The place of history in nation building (2)

B.O. Oloruntimehin said:
“Colonial masters recognized this fact and ensured that they rested their control upon the transmission of their own culture-an exercise which was selected in the transfer of economic, political and social institutions from metropole to the colonies and in rising of a new state of elites through the inculcation of the values and orientation of the colonizing societies”.
In Nigeria in particular and Africa in general, history helps to promote understanding among the diverse elements of the society. It also promotes respect for the institutions and practices of such a nation. A nation through its history is able to give explanations on the origin of land, sea, man and other species. Through history, a nation can also explain the basis of the different laws and customs that it has, it can also explain why it differs from other nations in terms of customs and traditions, religion and political setup.
History is an instrument capable of creating and maintaining a distinctive identity- as a nation and as citizens of the nation, Nigeria. This identity as a nation and as the citizen of the nation could be used as a base for nation building. We need this identity to avoid the danger of merely drifting along with other nations of the world. As the International Community is an aggregate of nations, each nation, including ours (Nigeria), must preserve its own distinctive character. Besides, history can provide a national ideology for the country. The French used the ideology of Francophonie in their determination to preserve the independence and the integrity of their nation as well as Nigeria’s ideology of Unity in diversity. History can also be used to promote national integration and national consciousness. Besides, it has an educational values as “a training of the mind”. It can equally act as a practical guide to the problems of human society and politics.
The contributions of history to the general development of a nation had been given universal recognition.
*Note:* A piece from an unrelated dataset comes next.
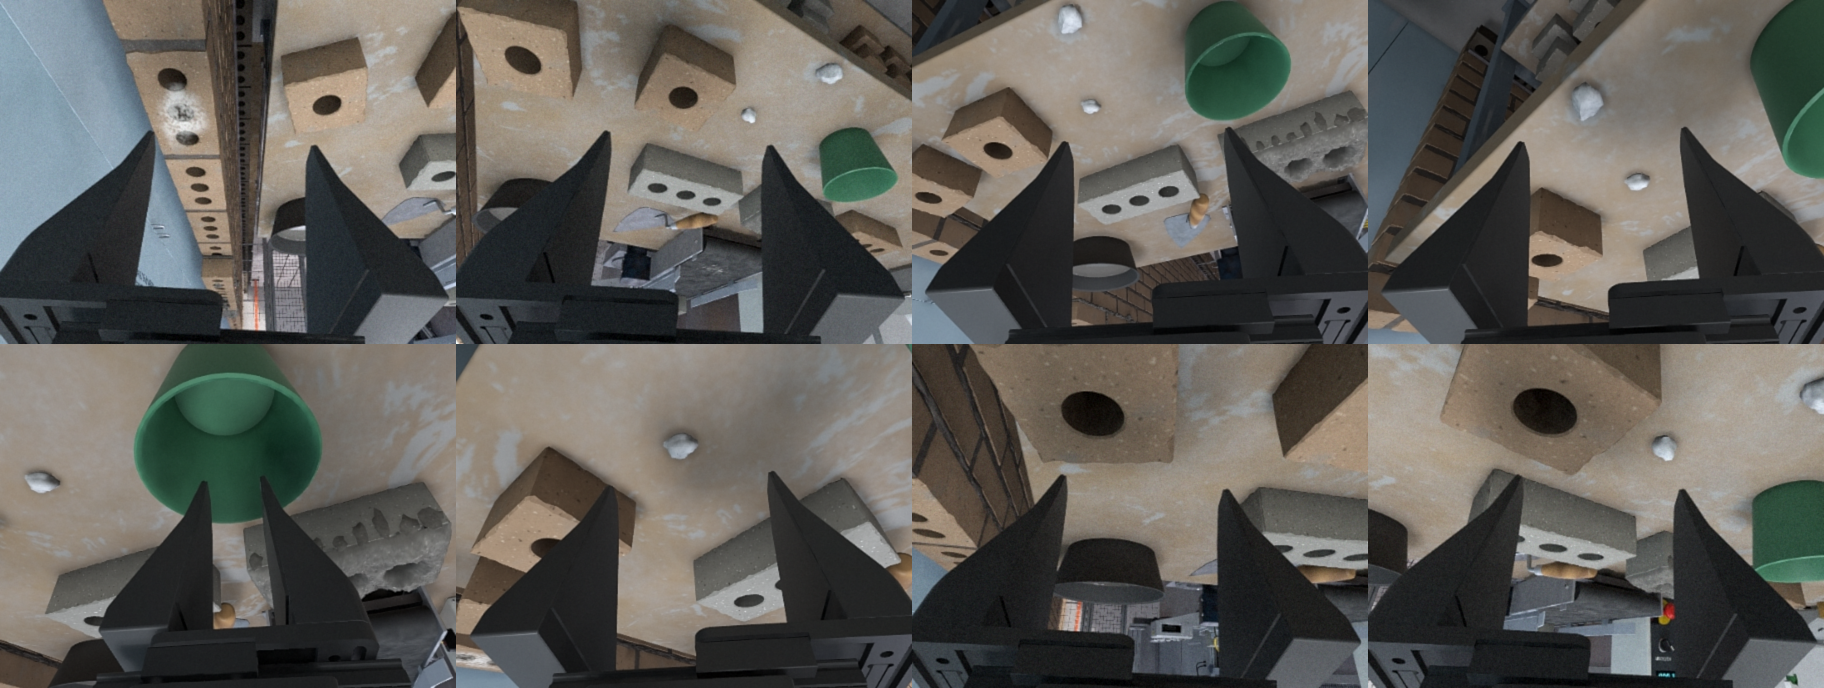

It has been shown that people can learn from the lesson of history to improve their nation. It was in recognition of the contributions of history to the development of Nigeria in particular and Africa and the world in former military Presiden (Head) of the Federal Republic of Nigeria, Ibrahim Badamasi Babangida conferred the 1986 Nigerian Merit Award on J.F. Ade Ajayi (a professor of History and Former Vice Chancellor of the University of Lagos) who thus became the 17th recipient of the Award which came into being in 1969. According to General Babangida, J.F. Ade Ajayi was selected by the board of trustee of the Nigerian National Merit Award on the basis of his unique contribution in history as one of Africa’s leading historians.
It has been said that he who controls the past controls the future. Our view of history shapes the way we view the present, and therefore it dictates what answers we offer for existing problems. Medically, when you go into a doctor’s office for the first time, you invariably have to fill out an information sheet that asks about your medical history. Some of these forms are very detailed, asking questions that require information from rarely accessed memory banks. Why does a doctor ask these questions? The doctor is trying to construct an accurate picture of your state of health. Your health is heavily influenced by the past. Your hereditary, past behaviours, past experiences are all important determinants and clues to your present conditions. Whenever you return to the doctor, he or she pulls out a file which contains all the notes from past visits. This is a file history of your health. Doctors understand very clearly that the past matters.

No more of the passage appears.